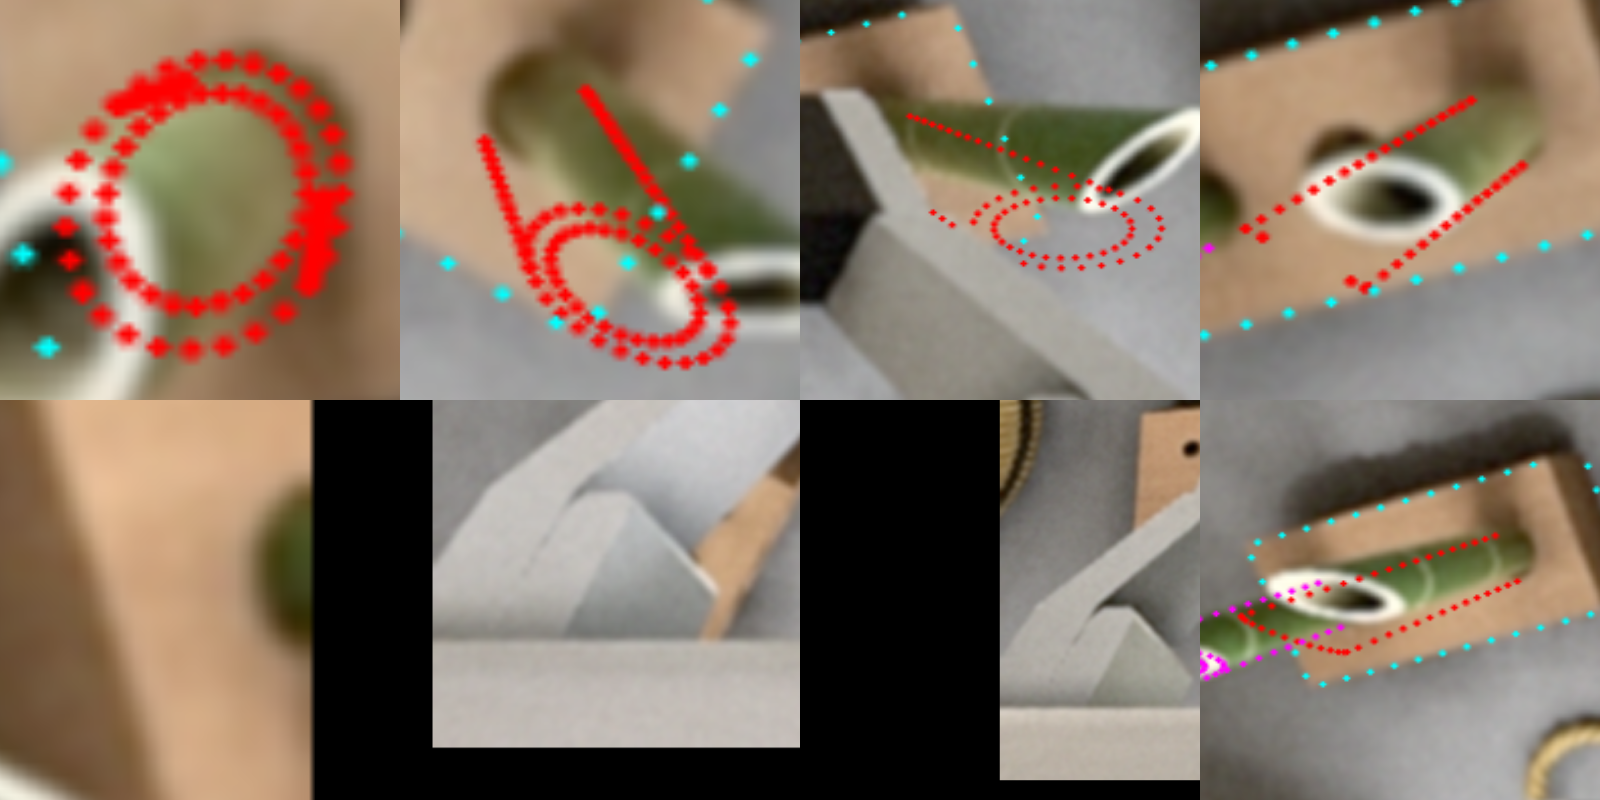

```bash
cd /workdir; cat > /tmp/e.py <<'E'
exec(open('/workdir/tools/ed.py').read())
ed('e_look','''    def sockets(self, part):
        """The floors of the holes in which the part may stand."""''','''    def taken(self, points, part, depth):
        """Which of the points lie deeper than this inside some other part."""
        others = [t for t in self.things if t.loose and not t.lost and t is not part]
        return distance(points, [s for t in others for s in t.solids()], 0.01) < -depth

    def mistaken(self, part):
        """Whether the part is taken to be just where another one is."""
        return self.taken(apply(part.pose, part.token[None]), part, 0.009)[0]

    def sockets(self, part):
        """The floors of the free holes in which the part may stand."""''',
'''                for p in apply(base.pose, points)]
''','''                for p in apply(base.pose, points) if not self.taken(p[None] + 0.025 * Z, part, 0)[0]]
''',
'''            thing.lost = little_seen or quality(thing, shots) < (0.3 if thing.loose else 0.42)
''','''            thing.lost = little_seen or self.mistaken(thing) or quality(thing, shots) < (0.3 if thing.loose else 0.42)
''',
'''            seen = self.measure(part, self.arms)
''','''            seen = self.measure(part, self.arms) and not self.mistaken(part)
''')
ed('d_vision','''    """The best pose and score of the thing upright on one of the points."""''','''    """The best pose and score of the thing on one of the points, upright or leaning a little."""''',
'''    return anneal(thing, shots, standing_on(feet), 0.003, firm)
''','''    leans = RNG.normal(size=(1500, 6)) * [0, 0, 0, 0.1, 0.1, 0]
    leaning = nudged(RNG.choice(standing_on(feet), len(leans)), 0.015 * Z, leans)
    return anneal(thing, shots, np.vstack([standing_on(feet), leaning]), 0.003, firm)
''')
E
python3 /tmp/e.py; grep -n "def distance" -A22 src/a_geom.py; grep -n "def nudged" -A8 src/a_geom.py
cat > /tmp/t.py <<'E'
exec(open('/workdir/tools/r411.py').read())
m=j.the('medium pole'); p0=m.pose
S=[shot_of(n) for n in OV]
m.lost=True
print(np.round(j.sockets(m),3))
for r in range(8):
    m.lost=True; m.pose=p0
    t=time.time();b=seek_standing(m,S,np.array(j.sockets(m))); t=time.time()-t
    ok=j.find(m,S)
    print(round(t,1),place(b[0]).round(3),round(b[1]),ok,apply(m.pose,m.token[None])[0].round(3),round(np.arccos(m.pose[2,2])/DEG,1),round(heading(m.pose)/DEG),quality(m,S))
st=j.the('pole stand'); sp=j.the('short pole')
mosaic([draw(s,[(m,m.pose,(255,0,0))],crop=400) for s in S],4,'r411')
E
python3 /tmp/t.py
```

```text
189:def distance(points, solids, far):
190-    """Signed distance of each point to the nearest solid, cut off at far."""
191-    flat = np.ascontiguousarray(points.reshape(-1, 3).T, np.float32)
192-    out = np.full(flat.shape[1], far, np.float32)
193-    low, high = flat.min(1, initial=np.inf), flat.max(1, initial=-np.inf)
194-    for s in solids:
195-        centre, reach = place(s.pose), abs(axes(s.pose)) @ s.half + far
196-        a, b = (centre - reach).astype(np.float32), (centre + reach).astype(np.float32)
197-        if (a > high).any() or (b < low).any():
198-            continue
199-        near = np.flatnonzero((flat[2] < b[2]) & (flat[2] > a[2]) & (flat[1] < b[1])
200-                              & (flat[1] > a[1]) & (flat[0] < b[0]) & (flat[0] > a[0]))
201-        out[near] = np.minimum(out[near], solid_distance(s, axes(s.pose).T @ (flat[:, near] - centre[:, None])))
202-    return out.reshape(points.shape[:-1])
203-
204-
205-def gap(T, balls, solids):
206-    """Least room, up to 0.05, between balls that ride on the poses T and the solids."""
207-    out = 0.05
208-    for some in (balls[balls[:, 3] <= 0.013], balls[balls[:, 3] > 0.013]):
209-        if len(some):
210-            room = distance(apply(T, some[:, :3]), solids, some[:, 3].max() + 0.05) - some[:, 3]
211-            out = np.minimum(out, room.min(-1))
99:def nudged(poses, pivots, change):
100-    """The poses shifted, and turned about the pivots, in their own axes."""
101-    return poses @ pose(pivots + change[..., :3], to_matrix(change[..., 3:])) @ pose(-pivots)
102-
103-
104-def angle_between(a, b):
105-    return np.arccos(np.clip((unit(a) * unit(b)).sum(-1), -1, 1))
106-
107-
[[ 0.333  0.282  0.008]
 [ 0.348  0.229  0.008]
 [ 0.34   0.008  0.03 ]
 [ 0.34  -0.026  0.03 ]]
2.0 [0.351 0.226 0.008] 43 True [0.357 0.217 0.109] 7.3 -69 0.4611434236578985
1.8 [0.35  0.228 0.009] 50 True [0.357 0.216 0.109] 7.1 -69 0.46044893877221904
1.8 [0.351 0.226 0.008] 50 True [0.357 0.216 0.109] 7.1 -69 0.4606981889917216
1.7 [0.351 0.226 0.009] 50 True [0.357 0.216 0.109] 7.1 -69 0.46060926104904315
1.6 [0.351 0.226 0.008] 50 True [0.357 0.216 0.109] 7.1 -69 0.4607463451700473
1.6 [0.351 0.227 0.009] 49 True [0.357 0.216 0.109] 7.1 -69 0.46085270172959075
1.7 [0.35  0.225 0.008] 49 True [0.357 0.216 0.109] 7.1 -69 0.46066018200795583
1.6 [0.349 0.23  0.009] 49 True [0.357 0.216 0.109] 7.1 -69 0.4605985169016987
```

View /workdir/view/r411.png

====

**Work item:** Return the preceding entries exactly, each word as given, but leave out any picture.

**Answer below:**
```bash
cd /workdir; cat > /tmp/e.py <<'E'
exec(open('/workdir/tools/ed.py').read())
ed('e_look','''    def sockets(self, part):
        """The floors of the holes in which the part may stand."""''','''    def taken(self, points, part, depth):
        """Which of the points lie deeper than this inside some other part."""
        others = [t for t in self.things if t.loose and not t.lost and t is not part]
        return distance(points, [s for t in others for s in t.solids()], 0.01) < -depth

    def mistaken(self, part):
        """Whether the part is taken to be just where another one is."""
        return self.taken(apply(part.pose, part.token[None]), part, 0.009)[0]

    def sockets(self, part):
        """The floors of the free holes in which the part may stand."""''',
'''                for p in apply(base.pose, points)]
''','''                for p in apply(base.pose, points) if not self.taken(p[None] + 0.025 * Z, part, 0)[0]]
''',
'''            thing.lost = little_seen or quality(thing, shots) < (0.3 if thing.loose else 0.42)
''','''            thing.lost = little_seen or self.mistaken(thing) or quality(thing, shots) < (0.3 if thing.loose else 0.42)
''',
'''            seen = self.measure(part, self.arms)
''','''            seen = self.measure(part, self.arms) and not self.mistaken(part)
''')
ed('d_vision','''    """The best pose and score of the thing upright on one of the points."""''','''    """The best pose and score of the thing on one of the points, upright or leaning a little."""''',
'''    return anneal(thing, shots, standing_on(feet), 0.003, firm)
''','''    leans = RNG.normal(size=(1500, 6)) * [0, 0, 0, 0.1, 0.1, 0]
    leaning = nudged(RNG.choice(standing_on(feet), len(leans)), 0.015 * Z, leans)
    return anneal(thing, shots, np.vstack([standing_on(feet), leaning]), 0.003, firm)
''')
E
python3 /tmp/e.py; grep -n "def distance" -A22 src/a_geom.py; grep -n "def nudged" -A8 src/a_geom.py
cat > /tmp/t.py <<'E'
exec(open('/workdir/tools/r411.py').read())
m=j.the('medium pole'); p0=m.pose
S=[shot_of(n) for n in OV]
m.lost=True
print(np.round(j.sockets(m),3))
for r in range(8):
    m.lost=True; m.pose=p0
    t=time.time();b=seek_standing(m,S,np.array(j.sockets(m))); t=time.time()-t
    ok=j.find(m,S)
    print(round(t,1),place(b[0]).round(3),round(b[1]),ok,apply(m.pose,m.token[None])[0].round(3),round(np.arccos(m.pose[2,2])/DEG,1),round(heading(m.pose)/DEG),quality(m,S))
st=j.the('pole stand'); sp=j.the('short pole')
mosaic([draw(s,[(m,m.pose,(255,0,0))],crop=400) for s in S],4,'r411')
E
python3 /tmp/t.py
```

```text
189:def distance(points, solids, far):
190-    """Signed distance of each point to the nearest solid, cut off at far."""
191-    flat = np.ascontiguousarray(points.reshape(-1, 3).T, np.float32)
192-    out = np.full(flat.shape[1], far, np.float32)
193-    low, high = flat.min(1, initial=np.inf), flat.max(1, initial=-np.inf)
194-    for s in solids:
195-        centre, reach = place(s.pose), abs(axes(s.pose)) @ s.half + far
196-        a, b = (centre - reach).astype(np.float32), (centre + reach).astype(np.float32)
197-        if (a > high).any() or (b < low).any():
198-            continue
199-        near = np.flatnonzero((flat[2] < b[2]) & (flat[2] > a[2]) & (flat[1] < b[1])
200-                              & (flat[1] > a[1]) & (flat[0] < b[0]) & (flat[0] > a[0]))
201-        out[near] = np.minimum(out[near], solid_distance(s, axes(s.pose).T @ (flat[:, near] - centre[:, None])))
202-    return out.reshape(points.shape[:-1])
203-
204-
205-def gap(T, balls, solids):
206-    """Least room, up to 0.05, between balls that ride on the poses T and the solids."""
207-    out = 0.05
208-    for some in (balls[balls[:, 3] <= 0.013], balls[balls[:, 3] > 0.013]):
209-        if len(some):
210-            room = distance(apply(T, some[:, :3]), solids, some[:, 3].max() + 0.05) - some[:, 3]
211-            out = np.minimum(out, room.min(-1))
99:def nudged(poses, pivots, change):
100-    """The poses shifted, and turned about the pivots, in their own axes."""
101-    return poses @ pose(pivots + change[..., :3], to_matrix(change[..., 3:])) @ pose(-pivots)
102-
103-
104-def angle_between(a, b):
105-    return np.arccos(np.clip((unit(a) * unit(b)).sum(-1), -1, 1))
106-
107-
[[ 0.333  0.282  0.008]
 [ 0.348  0.229  0.008]
 [ 0.34   0.008  0.03 ]
 [ 0.34  -0.026  0.03 ]]
2.0 [0.351 0.226 0.008] 43 True [0.357 0.217 0.109] 7.3 -69 0.4611434236578985
1.8 [0.35  0.228 0.009] 50 True [0.357 0.216 0.109] 7.1 -69 0.46044893877221904
1.8 [0.351 0.226 0.008] 50 True [0.357 0.216 0.109] 7.1 -69 0.4606981889917216
1.7 [0.351 0.226 0.009] 50 True [0.357 0.216 0.109] 7.1 -69 0.46060926104904315
1.6 [0.351 0.226 0.008] 50 True [0.357 0.216 0.109] 7.1 -69 0.4607463451700473
1.6 [0.351 0.227 0.009] 49 True [0.357 0.216 0.109] 7.1 -69 0.46085270172959075
1.7 [0.35  0.225 0.008] 49 True [0.357 0.216 0.109] 7.1 -69 0.46066018200795583
1.6 [0.349 0.23  0.009] 49 True [0.357 0.216 0.109] 7.1 -69 0.4605985169016987
```

View /workdir/view/r411.png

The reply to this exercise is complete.